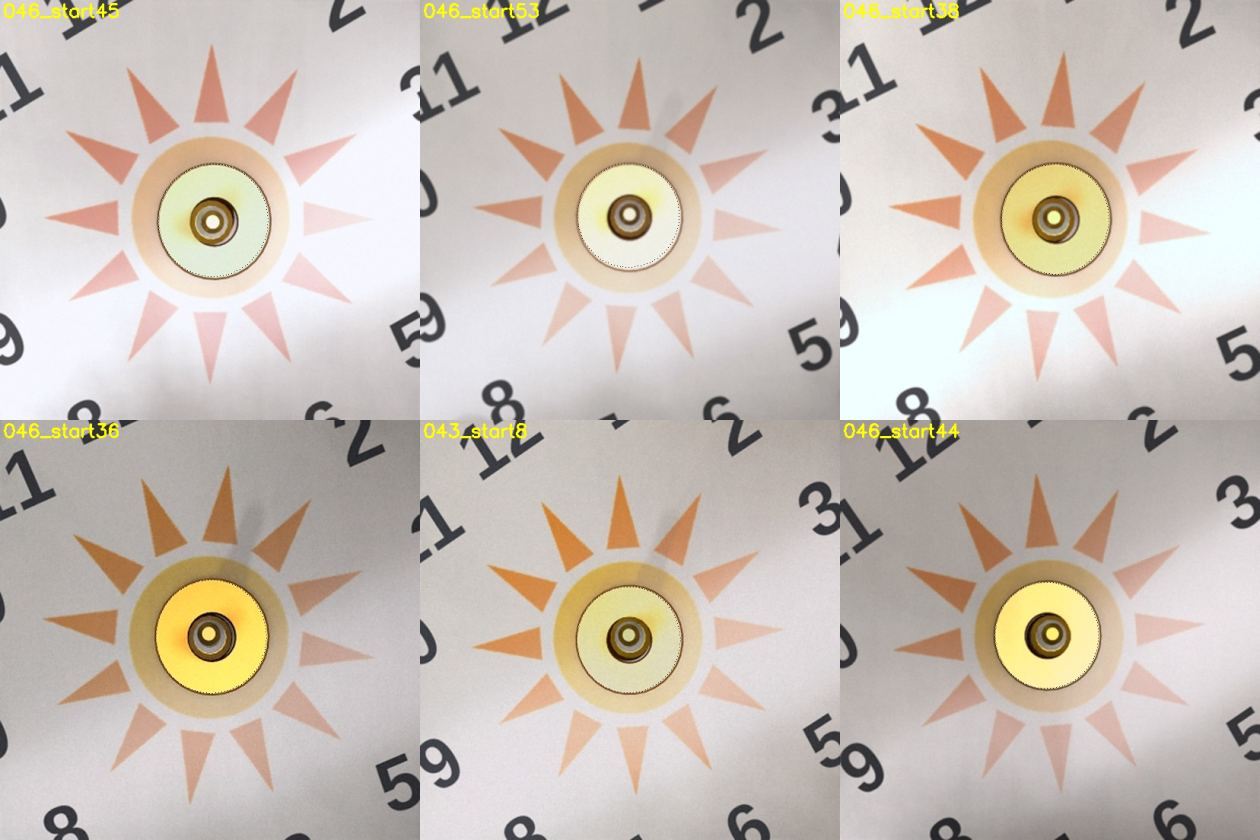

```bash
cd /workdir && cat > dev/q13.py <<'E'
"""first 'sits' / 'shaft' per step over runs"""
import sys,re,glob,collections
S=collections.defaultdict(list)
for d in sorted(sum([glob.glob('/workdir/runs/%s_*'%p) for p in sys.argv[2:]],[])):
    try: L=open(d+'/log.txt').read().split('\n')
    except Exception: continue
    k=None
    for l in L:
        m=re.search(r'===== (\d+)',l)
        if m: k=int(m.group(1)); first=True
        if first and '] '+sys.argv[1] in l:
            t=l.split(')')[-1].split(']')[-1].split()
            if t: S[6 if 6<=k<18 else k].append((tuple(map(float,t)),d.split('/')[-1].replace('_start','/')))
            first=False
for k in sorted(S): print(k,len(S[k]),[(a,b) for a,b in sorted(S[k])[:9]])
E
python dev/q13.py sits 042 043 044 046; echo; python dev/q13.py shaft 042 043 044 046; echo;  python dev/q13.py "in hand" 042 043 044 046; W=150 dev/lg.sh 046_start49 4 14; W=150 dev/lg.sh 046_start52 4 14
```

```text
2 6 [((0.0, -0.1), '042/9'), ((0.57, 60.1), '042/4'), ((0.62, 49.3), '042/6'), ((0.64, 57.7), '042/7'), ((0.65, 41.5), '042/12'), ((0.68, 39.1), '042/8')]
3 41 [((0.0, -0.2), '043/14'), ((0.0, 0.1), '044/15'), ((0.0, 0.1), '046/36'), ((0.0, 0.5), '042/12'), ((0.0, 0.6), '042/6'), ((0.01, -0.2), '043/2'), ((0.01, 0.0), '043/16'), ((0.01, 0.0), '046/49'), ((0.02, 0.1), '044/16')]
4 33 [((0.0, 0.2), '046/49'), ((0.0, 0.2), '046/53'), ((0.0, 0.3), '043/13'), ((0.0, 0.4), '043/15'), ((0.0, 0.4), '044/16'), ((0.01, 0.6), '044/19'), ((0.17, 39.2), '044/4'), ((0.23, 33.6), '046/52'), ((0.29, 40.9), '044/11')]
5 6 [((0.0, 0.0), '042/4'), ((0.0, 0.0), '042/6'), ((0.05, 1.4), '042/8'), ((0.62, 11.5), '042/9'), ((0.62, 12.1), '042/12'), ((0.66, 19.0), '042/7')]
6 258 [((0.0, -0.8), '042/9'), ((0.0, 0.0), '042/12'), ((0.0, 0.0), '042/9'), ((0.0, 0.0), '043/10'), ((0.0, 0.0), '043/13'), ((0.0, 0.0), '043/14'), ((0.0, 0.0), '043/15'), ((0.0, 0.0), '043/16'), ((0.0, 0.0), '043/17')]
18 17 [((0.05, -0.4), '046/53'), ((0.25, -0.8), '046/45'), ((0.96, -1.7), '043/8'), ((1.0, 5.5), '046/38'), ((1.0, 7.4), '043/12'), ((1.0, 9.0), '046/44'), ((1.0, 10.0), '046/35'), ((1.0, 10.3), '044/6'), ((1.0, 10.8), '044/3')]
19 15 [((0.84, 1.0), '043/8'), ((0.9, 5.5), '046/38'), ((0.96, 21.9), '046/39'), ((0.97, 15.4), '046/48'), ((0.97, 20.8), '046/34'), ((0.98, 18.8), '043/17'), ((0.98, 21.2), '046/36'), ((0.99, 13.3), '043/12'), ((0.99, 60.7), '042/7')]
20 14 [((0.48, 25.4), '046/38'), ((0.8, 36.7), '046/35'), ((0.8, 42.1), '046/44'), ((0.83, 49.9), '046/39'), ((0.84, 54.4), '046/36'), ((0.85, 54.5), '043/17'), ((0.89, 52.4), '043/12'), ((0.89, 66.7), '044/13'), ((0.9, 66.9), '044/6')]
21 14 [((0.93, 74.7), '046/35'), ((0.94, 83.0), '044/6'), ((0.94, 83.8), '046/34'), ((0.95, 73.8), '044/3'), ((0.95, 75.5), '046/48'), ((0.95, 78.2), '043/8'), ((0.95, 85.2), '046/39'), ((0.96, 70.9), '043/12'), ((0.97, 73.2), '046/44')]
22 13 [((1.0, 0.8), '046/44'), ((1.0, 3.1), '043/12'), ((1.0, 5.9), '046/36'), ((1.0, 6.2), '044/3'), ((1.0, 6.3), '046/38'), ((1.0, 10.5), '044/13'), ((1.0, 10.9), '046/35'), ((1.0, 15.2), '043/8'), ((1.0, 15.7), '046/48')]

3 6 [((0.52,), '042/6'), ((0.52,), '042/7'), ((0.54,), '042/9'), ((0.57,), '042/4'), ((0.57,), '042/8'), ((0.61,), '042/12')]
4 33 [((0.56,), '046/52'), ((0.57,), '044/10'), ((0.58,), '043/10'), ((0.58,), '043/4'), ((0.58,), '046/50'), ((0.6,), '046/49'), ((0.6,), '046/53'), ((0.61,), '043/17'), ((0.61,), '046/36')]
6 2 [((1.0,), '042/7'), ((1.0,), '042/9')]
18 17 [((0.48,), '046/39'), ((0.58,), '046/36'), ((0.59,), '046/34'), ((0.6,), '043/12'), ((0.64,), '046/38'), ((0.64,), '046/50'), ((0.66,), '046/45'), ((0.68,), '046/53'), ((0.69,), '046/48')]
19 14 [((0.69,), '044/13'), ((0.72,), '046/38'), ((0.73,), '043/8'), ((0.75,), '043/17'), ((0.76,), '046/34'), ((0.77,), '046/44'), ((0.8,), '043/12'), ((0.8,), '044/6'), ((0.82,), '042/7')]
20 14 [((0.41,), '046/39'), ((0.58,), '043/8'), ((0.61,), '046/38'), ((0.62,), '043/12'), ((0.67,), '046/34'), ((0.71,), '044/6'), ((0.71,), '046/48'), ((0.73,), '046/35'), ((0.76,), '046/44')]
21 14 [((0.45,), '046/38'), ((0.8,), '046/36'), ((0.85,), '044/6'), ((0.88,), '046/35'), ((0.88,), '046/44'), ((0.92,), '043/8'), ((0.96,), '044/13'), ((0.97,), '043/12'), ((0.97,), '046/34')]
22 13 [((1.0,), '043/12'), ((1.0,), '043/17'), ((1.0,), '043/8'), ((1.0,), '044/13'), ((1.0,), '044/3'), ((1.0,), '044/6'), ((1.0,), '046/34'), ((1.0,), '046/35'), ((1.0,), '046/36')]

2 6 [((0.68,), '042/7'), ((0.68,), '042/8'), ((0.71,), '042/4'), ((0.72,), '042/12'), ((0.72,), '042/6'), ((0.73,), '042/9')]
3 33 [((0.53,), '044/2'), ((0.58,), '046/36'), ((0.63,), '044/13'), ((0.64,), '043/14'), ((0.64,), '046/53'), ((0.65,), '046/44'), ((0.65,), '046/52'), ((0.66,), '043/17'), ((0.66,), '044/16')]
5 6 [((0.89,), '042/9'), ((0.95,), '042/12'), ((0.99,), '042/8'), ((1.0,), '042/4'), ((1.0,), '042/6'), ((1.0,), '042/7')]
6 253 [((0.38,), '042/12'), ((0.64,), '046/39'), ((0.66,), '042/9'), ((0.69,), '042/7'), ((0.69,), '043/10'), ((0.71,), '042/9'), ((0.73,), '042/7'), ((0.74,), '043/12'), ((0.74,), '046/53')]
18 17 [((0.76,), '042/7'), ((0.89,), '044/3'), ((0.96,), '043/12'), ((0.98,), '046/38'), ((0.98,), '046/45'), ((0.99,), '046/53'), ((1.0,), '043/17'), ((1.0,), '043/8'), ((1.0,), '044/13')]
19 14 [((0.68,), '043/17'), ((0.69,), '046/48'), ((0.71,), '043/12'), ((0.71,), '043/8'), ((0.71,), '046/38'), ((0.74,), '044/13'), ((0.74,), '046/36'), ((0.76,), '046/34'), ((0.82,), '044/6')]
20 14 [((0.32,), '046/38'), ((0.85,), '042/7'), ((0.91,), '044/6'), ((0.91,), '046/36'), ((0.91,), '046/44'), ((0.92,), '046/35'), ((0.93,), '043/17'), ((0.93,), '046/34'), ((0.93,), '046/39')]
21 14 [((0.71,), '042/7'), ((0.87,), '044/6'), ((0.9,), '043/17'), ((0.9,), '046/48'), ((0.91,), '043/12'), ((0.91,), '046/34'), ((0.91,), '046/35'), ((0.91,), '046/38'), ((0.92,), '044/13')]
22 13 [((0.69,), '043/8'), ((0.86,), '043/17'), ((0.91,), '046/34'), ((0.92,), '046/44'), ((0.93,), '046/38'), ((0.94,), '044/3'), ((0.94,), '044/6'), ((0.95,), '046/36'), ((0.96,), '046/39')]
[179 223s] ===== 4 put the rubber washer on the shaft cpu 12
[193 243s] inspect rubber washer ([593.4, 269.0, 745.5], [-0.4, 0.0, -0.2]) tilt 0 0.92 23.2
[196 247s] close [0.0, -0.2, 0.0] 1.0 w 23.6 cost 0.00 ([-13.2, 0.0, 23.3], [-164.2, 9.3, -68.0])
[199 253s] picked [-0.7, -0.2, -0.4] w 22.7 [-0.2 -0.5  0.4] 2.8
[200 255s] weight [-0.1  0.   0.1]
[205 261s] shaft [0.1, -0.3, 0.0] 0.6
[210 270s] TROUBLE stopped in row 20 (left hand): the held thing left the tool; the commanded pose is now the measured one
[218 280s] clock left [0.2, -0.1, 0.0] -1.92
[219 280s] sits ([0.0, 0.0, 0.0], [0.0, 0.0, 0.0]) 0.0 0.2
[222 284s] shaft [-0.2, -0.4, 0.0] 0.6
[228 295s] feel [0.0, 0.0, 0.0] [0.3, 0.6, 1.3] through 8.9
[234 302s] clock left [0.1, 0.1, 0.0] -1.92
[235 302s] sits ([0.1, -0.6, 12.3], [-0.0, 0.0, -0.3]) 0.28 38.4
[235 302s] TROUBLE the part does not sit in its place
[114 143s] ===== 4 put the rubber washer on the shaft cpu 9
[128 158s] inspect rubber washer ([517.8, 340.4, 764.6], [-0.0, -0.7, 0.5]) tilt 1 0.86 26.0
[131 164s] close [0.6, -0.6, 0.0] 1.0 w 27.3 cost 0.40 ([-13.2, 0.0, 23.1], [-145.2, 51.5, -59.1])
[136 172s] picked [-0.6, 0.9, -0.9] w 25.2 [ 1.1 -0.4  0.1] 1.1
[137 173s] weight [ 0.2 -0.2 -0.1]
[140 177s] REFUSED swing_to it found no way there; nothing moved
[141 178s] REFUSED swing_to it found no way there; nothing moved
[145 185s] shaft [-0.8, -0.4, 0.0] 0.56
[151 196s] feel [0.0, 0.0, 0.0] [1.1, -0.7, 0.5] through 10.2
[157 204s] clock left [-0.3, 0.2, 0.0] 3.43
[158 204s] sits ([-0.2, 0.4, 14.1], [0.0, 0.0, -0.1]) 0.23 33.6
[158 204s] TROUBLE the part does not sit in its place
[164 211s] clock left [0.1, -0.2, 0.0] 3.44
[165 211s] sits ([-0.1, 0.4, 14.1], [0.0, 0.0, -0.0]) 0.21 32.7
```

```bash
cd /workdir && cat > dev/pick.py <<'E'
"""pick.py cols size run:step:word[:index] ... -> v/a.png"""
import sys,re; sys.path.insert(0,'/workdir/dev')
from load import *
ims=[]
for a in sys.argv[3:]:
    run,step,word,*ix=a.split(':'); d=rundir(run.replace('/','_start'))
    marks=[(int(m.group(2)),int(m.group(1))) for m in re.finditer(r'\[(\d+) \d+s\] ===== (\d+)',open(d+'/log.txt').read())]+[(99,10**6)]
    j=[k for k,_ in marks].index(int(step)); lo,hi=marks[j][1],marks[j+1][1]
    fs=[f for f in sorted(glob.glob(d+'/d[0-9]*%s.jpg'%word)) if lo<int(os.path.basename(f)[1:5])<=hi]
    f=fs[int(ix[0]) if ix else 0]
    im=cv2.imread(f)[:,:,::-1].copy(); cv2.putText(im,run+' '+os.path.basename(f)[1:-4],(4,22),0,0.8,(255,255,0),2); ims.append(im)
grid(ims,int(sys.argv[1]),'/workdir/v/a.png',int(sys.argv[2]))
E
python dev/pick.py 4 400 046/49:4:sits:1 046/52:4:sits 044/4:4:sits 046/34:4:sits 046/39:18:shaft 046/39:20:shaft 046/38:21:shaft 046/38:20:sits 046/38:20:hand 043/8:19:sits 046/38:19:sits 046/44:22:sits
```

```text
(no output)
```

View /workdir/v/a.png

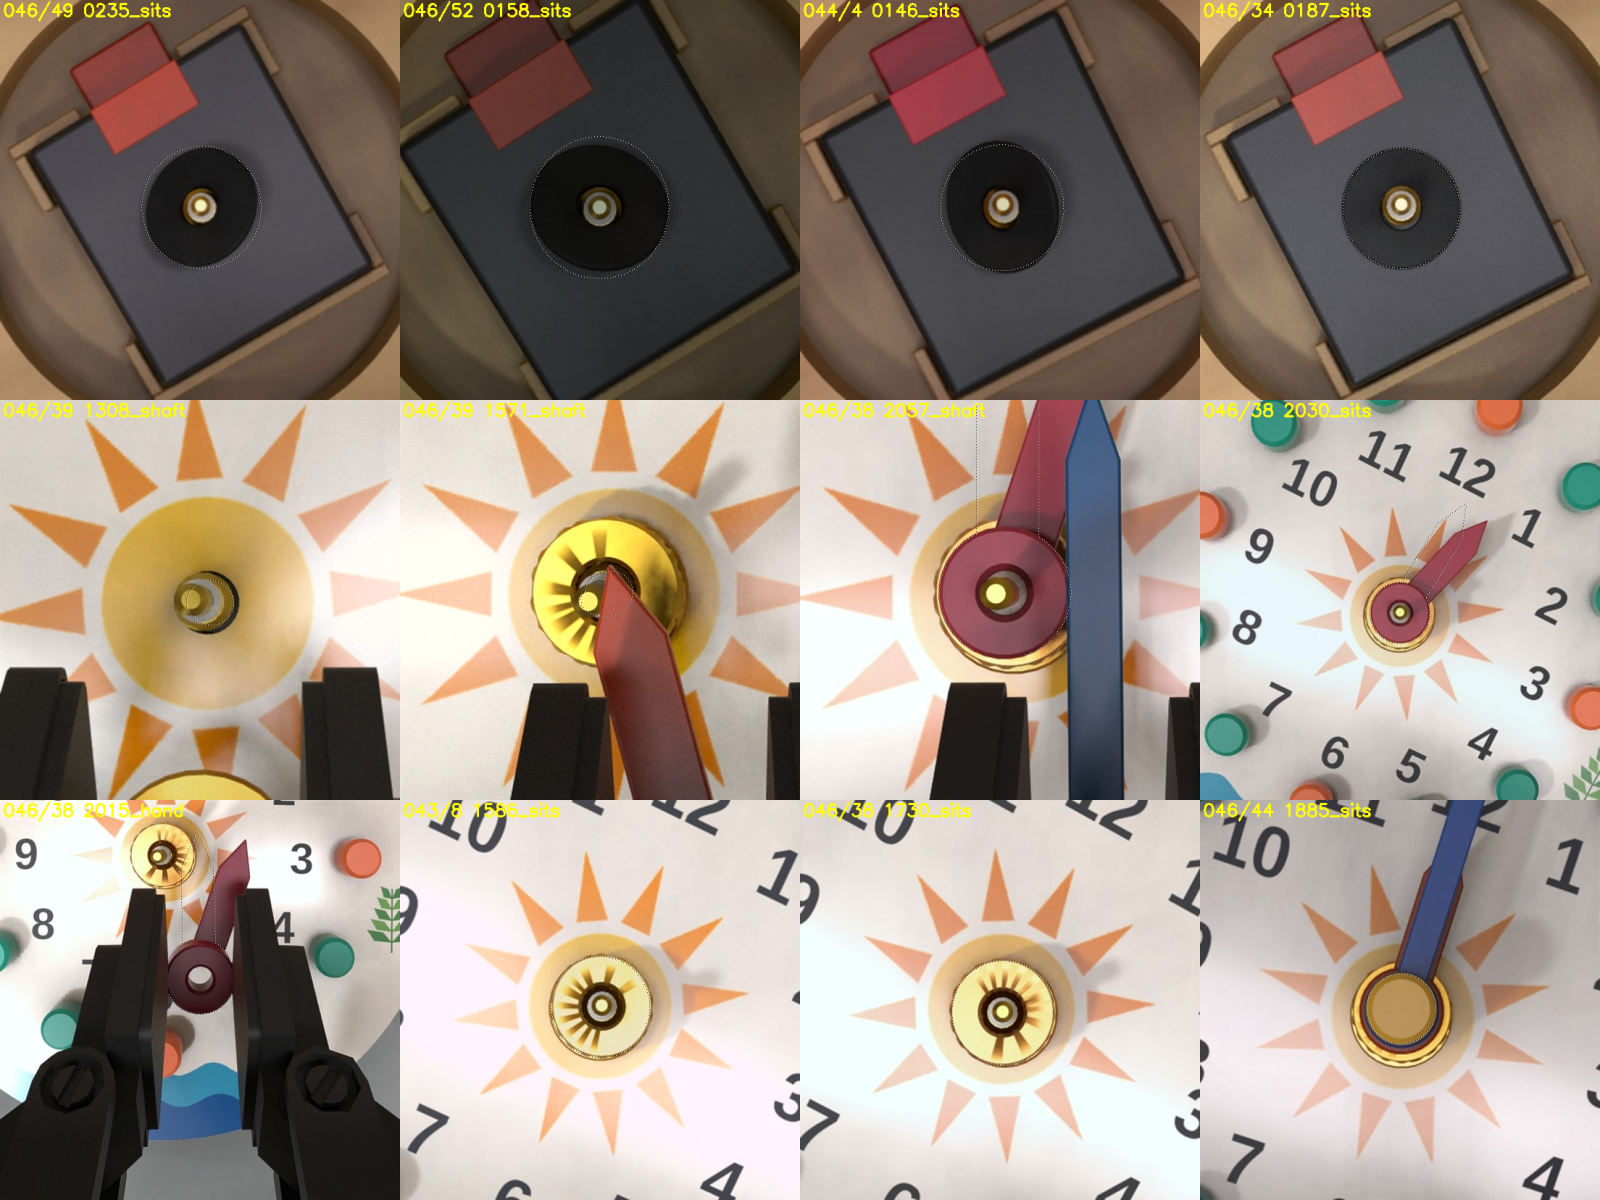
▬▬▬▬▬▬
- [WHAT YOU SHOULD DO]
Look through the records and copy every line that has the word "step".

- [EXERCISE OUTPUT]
"""first 'sits' / 'shaft' per step over runs"""
"""pick.py cols size run:step:word[:index] ... -> v/a.png"""
    run,step,word,*ix=a.split(':'); d=rundir(run.replace('/','_start'))
    j=[k for k,_ in marks].index(int(step)); lo,hi=marks[j][1],marks[j+1][1]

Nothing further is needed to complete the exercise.